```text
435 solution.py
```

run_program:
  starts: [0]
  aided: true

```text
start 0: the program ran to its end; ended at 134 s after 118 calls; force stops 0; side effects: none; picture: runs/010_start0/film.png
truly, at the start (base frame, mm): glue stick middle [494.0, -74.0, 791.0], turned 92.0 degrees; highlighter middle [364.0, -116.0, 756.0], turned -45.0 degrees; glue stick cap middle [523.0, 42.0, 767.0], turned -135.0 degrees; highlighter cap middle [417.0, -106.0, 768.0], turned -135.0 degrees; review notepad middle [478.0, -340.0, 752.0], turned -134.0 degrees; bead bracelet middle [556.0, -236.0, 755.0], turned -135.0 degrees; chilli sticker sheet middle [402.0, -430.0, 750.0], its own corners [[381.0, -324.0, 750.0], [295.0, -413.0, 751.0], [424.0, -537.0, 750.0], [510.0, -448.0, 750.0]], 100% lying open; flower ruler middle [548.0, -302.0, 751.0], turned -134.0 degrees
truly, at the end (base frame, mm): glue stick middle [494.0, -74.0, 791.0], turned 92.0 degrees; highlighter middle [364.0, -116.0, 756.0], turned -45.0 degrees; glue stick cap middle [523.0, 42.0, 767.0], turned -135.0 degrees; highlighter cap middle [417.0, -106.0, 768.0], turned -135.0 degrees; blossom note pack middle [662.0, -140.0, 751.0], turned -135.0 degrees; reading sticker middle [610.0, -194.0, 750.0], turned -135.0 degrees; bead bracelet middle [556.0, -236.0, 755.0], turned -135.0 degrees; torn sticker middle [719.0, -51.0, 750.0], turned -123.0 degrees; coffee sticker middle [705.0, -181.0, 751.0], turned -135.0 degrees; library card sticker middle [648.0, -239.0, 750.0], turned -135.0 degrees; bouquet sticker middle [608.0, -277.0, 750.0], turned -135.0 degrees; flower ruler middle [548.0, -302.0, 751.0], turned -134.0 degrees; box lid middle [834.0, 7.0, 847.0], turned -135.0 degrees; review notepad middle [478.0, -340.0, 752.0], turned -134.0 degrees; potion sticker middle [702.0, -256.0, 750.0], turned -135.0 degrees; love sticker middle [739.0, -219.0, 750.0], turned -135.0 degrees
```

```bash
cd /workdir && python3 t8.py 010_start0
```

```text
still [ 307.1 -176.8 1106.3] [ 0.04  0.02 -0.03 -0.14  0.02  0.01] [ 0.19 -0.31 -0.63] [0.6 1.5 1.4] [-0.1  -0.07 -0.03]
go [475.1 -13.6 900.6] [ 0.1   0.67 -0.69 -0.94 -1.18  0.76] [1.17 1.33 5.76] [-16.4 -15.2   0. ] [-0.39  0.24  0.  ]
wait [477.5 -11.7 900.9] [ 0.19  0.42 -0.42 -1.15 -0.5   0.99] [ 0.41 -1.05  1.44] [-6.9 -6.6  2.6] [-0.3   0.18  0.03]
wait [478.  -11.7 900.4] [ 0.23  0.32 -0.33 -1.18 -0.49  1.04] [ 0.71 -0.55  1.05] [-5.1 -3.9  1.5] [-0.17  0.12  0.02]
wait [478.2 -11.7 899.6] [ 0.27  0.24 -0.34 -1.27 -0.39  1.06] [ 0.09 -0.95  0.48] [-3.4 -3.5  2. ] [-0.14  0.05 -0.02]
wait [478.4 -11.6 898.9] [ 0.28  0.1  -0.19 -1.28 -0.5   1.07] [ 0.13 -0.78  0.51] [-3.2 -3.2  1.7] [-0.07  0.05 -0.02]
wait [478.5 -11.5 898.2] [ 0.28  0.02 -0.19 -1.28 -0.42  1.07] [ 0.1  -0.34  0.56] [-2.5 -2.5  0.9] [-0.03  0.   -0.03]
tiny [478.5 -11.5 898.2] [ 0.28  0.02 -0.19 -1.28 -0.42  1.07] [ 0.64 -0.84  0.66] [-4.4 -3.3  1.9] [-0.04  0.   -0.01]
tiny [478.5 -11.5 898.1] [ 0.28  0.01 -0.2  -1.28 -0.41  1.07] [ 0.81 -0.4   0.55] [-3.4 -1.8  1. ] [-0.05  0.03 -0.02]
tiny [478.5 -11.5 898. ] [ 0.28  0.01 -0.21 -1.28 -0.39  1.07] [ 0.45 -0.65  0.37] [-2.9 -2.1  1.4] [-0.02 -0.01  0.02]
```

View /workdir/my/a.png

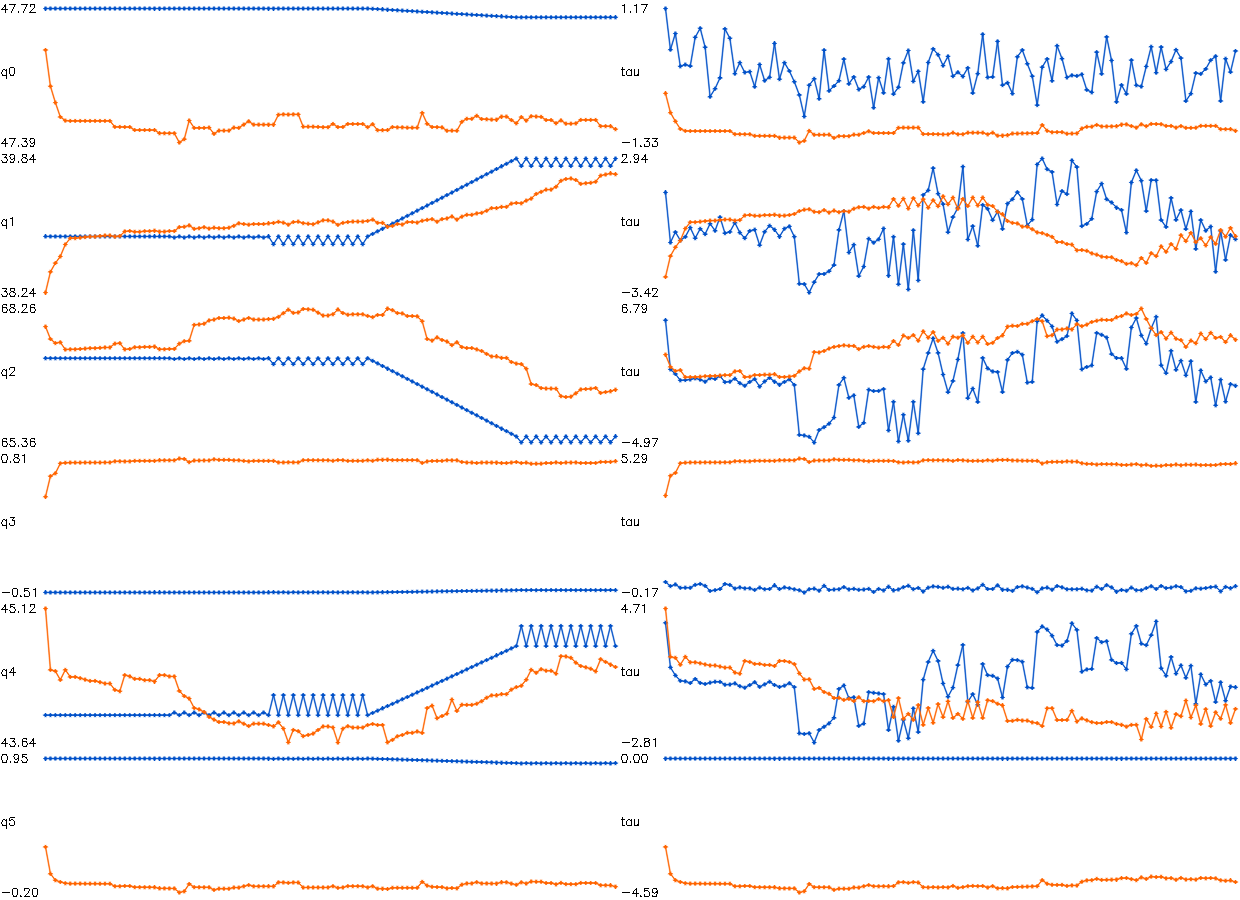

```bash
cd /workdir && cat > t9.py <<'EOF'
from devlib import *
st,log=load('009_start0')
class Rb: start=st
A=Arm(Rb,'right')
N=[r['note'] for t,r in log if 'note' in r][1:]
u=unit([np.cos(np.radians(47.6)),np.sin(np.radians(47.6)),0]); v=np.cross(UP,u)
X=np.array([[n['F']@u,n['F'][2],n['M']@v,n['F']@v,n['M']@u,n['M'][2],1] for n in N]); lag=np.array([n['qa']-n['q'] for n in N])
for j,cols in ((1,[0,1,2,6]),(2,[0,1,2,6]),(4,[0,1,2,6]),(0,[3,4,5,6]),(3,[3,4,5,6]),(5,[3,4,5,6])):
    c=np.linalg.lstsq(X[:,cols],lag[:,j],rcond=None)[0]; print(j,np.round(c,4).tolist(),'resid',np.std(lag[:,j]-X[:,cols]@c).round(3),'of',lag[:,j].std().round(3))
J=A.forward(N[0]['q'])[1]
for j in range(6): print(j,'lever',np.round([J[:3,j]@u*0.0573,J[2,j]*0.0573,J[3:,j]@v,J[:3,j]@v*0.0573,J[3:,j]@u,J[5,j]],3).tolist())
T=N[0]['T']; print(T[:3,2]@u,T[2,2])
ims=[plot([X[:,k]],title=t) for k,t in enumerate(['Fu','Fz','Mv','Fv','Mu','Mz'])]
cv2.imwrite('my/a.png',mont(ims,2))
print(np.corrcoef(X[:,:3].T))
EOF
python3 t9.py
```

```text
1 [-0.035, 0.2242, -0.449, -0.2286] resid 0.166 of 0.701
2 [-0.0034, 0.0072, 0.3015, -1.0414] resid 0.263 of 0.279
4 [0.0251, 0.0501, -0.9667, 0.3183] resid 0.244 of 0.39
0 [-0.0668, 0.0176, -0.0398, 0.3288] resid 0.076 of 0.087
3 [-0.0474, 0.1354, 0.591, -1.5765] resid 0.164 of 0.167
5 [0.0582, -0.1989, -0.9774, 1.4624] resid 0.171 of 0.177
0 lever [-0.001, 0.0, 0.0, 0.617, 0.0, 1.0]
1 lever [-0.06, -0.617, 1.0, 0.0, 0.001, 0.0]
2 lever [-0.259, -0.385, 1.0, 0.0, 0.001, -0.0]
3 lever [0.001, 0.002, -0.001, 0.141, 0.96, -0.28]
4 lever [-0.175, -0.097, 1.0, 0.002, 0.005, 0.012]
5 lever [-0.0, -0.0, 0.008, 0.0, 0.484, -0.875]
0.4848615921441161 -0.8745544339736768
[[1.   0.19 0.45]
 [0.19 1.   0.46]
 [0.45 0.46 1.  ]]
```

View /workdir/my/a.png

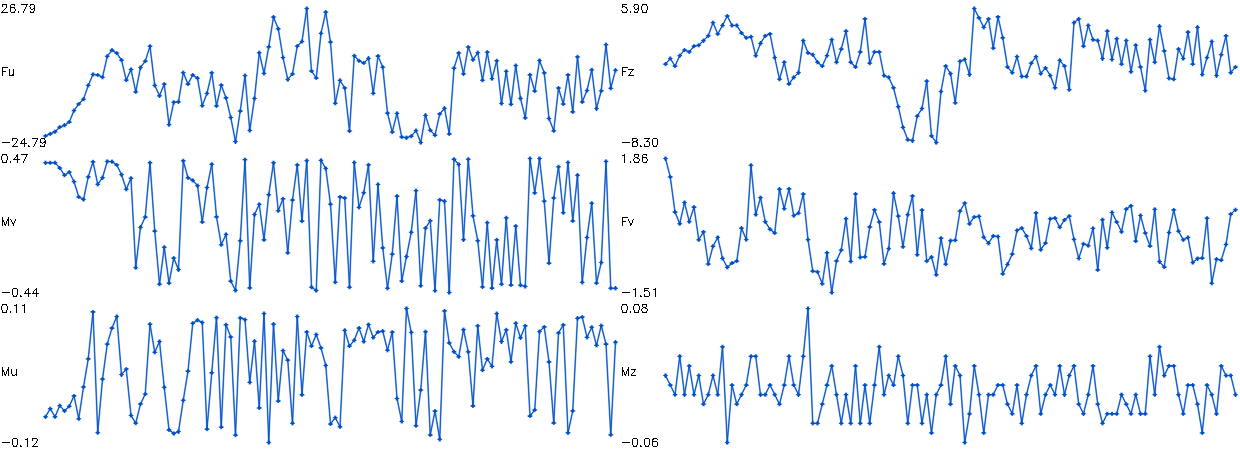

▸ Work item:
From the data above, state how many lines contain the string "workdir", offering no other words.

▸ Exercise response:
4